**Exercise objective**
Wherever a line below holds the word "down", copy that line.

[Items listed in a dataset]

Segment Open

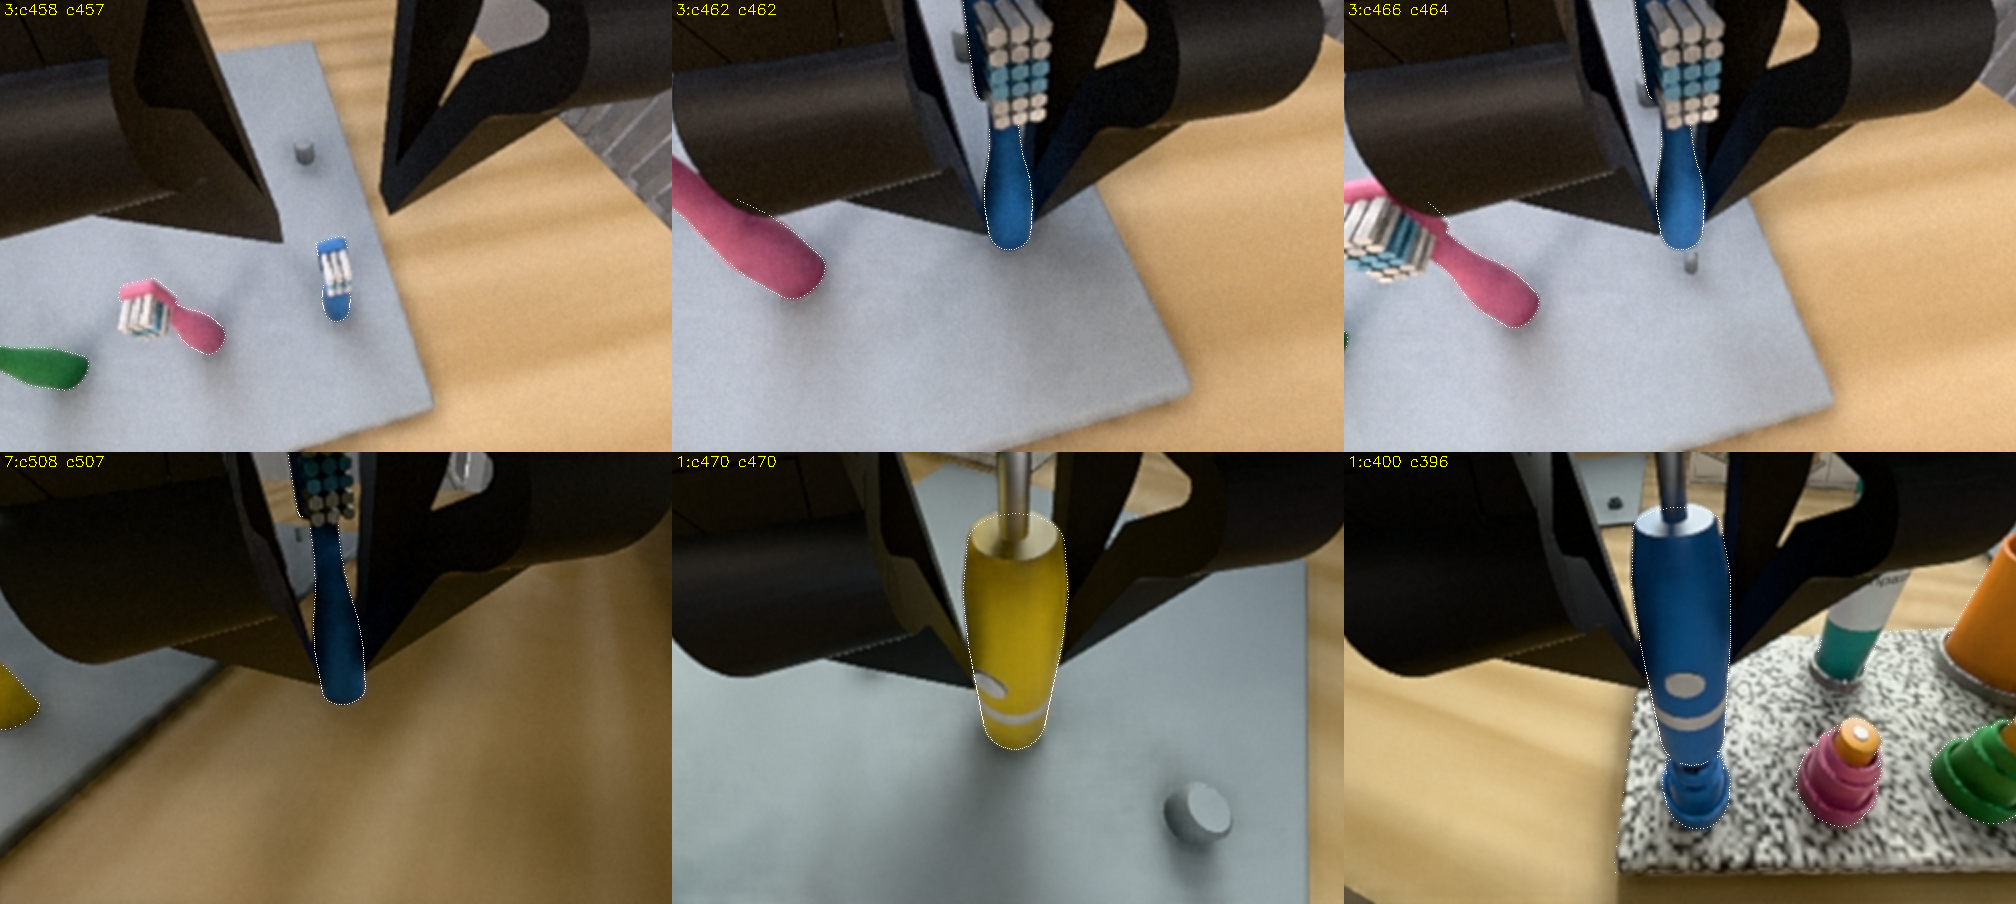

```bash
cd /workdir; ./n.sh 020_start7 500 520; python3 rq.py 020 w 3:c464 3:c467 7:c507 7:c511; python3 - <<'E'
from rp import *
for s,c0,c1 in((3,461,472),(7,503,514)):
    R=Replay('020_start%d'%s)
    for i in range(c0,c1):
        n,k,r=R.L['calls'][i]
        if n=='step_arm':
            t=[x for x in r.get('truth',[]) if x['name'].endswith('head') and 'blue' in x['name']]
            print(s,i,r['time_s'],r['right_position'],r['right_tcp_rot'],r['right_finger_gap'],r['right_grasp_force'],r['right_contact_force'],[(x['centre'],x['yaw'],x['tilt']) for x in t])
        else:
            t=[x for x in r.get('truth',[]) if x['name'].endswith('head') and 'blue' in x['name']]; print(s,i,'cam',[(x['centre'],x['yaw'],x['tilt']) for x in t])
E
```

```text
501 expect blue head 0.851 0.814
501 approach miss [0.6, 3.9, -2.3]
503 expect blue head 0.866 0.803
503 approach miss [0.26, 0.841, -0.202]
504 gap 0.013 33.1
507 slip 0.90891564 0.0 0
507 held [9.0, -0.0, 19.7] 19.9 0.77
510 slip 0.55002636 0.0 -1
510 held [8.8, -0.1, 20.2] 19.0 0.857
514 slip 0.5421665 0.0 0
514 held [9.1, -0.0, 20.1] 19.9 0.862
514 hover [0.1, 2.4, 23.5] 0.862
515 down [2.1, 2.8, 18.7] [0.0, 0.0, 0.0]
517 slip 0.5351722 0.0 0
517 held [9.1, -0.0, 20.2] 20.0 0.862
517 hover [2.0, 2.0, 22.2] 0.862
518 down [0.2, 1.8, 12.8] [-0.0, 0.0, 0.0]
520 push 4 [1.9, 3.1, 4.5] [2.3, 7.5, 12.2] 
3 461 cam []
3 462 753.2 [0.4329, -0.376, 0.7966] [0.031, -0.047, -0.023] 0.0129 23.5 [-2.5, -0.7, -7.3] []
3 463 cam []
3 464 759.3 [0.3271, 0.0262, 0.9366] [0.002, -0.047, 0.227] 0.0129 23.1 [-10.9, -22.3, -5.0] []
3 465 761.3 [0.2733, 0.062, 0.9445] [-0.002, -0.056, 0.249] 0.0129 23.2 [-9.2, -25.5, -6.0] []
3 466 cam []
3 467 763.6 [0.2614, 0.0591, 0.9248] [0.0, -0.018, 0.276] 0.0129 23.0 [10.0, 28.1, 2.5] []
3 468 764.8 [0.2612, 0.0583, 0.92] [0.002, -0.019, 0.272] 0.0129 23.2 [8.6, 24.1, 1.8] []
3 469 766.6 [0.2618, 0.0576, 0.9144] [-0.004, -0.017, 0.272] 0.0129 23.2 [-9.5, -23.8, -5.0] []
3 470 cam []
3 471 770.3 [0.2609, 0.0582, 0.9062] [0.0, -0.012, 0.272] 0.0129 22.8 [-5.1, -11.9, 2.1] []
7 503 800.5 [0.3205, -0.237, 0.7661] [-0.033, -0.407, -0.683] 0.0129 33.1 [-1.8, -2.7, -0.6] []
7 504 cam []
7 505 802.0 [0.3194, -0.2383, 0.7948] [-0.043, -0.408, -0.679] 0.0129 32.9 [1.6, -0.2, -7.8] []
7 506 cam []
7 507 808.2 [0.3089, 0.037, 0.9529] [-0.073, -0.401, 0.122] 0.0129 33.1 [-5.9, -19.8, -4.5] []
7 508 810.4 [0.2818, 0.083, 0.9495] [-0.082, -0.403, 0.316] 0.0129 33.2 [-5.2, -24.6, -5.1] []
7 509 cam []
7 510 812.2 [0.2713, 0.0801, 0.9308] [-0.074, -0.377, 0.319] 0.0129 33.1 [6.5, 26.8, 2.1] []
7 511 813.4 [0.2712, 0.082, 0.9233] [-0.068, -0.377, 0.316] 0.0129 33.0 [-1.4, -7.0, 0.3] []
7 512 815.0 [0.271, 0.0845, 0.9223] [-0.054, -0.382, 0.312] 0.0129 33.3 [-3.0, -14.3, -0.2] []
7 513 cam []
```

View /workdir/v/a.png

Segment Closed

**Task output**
515 down [2.1, 2.8, 18.7] [0.0, 0.0, 0.0]
518 down [0.2, 1.8, 12.8] [-0.0, 0.0, 0.0]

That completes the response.